The facts upon which this exception are based are also few and readily understood. The adjudication of the first account of the accountant, confirmed absolutely May 3, 1923 (3 D. & C. 84), shows that there was awarded to the widow of the decedent the sum of $2164.76, being a judgment for $1240 *390and costs, totaling $1359.33, entered June 27, 1911, in the Supreme Court for the County and State of New York for alimony, which, together with interest, amounted at the time of the adjudication of the first account to the above sum of $2164.76. This amount appears to have been paid by the accountant. There was also presented at the first audit a claim for additional alimony at the rate of $20 per week from May 27, 1911, to Feb. 11, 1920, amounting to $9100, the latter date being one day before decedent died, concerning which claim the auditing judge said in his adjudication:
“I will only recognize the judgment, however, at this time, in the amount of $1359.33, with interest from June 27, 1911. In my judgment, I should not assess the damages of claimant in the New York judgment for $20 a week from May 27, 1911, for the reason that I think this assessment should be made in the court which entered the judgment. It may be, in an action of this kind, that there are local reasons for not compelling the defendant to pay the full $20 per week according to the original order; therefore, claimant has leave to proceed in the New York court in which the judgment was entered for an assessment of damages under its decree for alimony.
“As will appear hereinafter, whatever balance is in the hands of the accountant after payment of the $1240 judgment, with interest and costs, is to be awarded back to the accountant for further accounting and for further consideration of the claim for alimony, and the same can be adjusted at that time.”
Following the above instructions, application was made to the Supreme Court for the County and State of New York for alimony for the above period, with the result that said court entered the following decree:
“Upon the order of Justice Wagner, dated July 17, 1922, and duly filed in the office of the Clerk of the County of New York on the 17th day of July, 1922, and on motion of Wise, Whitney & Parker, attorneys for the plaintiff, it is
“Adjudged that judgment herein be docketed nunc pro tunc as of February 21st, 1920, in favor of the plaintiff, Frances R. Walton, and against the defendant, Alfred Walton, in the sum of Eleven thousand four hundred fifty-nine ($11,459) Dollars.
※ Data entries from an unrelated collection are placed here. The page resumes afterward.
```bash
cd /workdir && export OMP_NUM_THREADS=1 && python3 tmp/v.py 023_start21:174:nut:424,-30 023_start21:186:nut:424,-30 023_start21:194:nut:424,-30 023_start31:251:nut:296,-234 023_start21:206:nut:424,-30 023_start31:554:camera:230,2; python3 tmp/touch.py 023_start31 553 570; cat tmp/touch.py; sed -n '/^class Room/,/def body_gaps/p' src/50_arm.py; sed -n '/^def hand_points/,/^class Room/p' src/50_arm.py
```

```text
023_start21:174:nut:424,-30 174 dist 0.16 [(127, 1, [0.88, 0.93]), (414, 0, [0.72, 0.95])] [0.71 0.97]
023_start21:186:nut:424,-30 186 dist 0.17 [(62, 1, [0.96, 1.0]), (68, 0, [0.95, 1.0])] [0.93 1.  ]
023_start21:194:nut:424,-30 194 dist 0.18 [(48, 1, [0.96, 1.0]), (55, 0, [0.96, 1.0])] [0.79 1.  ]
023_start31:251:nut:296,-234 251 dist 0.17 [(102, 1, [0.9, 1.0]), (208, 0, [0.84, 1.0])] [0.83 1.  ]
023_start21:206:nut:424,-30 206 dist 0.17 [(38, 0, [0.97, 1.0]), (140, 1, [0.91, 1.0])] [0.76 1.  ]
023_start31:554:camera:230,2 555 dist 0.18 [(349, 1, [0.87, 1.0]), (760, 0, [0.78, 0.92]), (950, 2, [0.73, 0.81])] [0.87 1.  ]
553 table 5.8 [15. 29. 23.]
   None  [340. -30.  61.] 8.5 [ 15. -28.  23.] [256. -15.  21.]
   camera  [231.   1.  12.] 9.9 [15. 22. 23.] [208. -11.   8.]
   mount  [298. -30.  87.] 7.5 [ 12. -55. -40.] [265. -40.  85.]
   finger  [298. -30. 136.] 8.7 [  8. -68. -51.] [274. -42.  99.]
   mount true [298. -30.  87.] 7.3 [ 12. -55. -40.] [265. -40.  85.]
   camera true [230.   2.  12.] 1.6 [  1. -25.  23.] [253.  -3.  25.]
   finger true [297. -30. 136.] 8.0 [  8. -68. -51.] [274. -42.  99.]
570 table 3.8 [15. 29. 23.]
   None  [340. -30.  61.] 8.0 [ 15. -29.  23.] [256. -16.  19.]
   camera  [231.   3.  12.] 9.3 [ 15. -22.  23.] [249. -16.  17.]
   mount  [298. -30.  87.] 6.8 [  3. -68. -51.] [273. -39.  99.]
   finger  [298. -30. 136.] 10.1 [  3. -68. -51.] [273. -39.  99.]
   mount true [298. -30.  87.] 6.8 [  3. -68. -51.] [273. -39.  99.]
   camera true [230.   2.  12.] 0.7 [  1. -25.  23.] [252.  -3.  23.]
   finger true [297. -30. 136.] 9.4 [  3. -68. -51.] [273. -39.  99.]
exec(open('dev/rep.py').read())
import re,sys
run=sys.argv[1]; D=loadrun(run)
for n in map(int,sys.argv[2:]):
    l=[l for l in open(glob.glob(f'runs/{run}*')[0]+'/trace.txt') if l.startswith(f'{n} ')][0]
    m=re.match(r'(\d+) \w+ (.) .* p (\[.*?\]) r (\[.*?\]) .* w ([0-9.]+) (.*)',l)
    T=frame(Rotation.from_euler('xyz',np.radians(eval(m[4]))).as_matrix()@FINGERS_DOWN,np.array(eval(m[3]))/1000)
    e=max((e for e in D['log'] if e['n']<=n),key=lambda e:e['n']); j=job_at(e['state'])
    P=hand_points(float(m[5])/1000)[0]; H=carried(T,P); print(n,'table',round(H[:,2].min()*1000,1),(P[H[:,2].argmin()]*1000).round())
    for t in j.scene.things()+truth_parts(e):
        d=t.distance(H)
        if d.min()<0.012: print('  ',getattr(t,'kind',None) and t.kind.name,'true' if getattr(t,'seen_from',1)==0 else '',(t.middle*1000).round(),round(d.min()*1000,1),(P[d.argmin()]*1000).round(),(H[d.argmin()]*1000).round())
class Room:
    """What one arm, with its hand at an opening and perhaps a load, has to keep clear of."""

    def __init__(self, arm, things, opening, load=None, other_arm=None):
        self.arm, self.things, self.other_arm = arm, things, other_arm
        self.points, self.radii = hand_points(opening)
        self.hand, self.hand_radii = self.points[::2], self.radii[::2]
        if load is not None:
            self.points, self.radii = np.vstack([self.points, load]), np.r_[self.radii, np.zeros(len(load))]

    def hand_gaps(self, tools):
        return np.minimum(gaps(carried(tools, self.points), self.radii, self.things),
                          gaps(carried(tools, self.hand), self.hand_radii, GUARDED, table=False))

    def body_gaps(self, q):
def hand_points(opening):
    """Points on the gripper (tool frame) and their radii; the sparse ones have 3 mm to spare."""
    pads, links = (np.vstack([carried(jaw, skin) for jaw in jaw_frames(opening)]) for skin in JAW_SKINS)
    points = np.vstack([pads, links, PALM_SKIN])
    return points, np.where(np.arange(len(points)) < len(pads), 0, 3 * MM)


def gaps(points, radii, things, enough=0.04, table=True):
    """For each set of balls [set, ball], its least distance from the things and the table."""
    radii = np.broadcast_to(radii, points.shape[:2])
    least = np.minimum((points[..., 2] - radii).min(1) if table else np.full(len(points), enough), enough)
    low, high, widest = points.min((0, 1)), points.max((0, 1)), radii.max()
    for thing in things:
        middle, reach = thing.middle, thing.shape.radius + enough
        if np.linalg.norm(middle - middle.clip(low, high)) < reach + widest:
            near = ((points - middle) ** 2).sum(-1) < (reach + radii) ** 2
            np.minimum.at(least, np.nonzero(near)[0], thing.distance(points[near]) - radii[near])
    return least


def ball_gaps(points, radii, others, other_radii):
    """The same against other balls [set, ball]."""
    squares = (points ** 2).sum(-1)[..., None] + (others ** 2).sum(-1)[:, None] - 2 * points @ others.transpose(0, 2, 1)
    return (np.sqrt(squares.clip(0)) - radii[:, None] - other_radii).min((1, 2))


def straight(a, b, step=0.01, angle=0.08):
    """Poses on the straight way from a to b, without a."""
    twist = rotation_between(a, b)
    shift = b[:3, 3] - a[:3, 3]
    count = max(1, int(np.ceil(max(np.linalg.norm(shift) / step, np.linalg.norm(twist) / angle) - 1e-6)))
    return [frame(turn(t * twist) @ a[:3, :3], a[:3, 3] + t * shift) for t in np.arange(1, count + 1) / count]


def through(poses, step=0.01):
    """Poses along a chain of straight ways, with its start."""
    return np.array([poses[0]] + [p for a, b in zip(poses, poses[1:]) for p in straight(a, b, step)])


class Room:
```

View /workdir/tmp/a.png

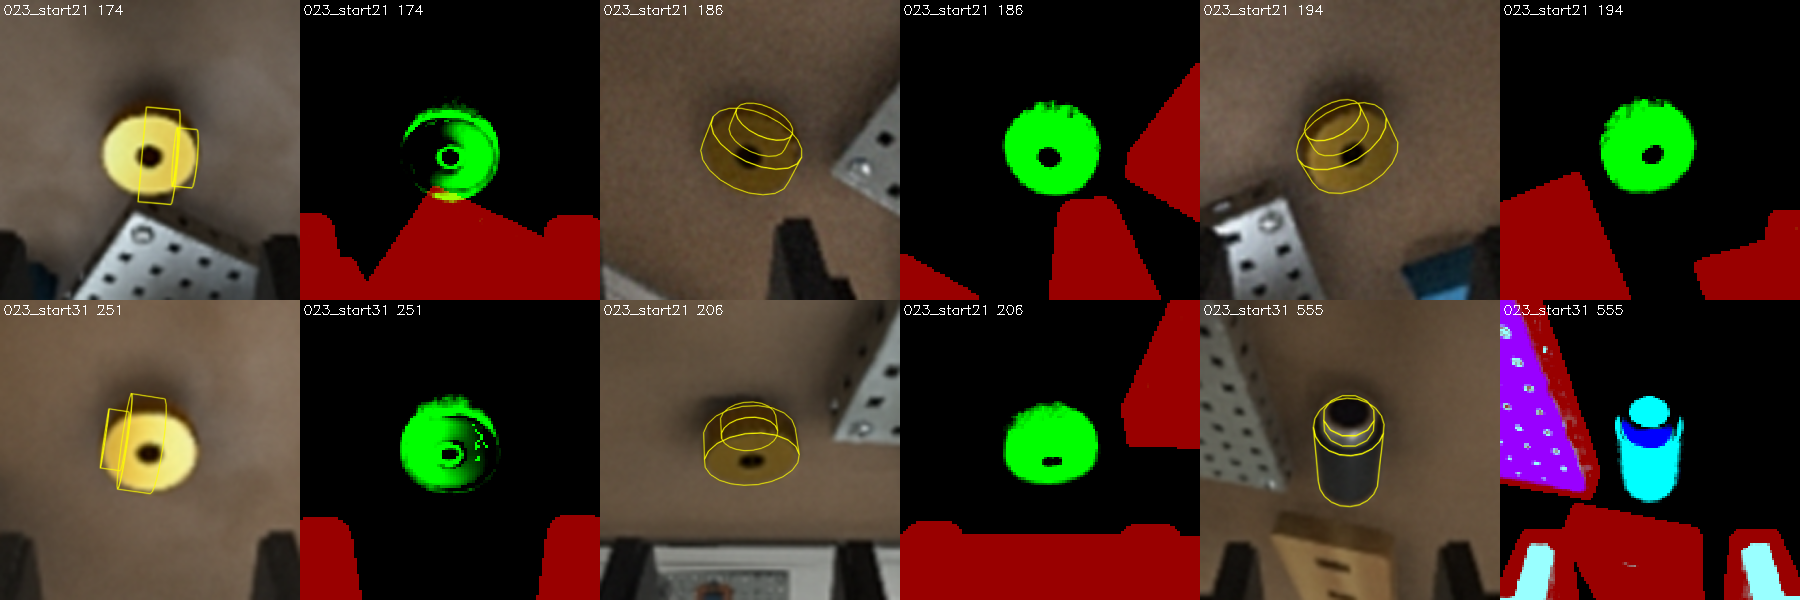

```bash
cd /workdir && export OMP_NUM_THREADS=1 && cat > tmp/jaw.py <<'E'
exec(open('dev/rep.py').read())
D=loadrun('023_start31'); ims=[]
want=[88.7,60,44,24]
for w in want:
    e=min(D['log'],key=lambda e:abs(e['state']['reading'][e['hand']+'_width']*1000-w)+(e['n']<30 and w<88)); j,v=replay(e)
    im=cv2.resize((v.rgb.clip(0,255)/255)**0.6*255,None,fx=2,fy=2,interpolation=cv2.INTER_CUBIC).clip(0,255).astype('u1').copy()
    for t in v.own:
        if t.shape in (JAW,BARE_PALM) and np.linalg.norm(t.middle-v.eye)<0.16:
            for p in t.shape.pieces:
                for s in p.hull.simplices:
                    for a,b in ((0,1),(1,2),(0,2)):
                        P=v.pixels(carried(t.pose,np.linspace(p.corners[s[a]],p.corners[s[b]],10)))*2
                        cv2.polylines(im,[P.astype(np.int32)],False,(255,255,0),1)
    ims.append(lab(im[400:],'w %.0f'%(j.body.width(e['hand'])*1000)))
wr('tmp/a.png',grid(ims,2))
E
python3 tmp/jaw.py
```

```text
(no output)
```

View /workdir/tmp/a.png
“Dated July 17th, 1922. James A. Donegan, Clerk.”
It will thus be seen that what the exceptant calls a new judgment was merely the assessing of damages down to date upon a judgment previously entered, that upon the audit of the first account the arrears of alimony had not been definitely ascertained, and the auditing judge then held that when so definitely ascertained they should be presented at a subsequent audit. The principle of law contended for by the exceptant, to the effect that where a person brings suit on a written contract and fails to include all that was due him at that time on the contract, he cannot recover in a second suit on the same contract the amount omitted in the first suit, can have no application: Anhaltzer v. Benedum, 266 Pa. 113; Conkle, Admin’r, &c., v. Laughlin, 83 Pa. Superior Ct. 468.
The exceptions filed to the action of the auditing judge in refusing accountant certain disbursements claimed to have been made for attorney’s fees and traveling expenses are without merit, and are, therefore, dismissed.
The action of the auditing judge in fixing the amount of fees and expenses will not be disturbed except for manifest error, which does not exist in this case.
The exceptions filed to the action of the auditing judge are, therefore, dismissed and the adjudication confirmed absolutely.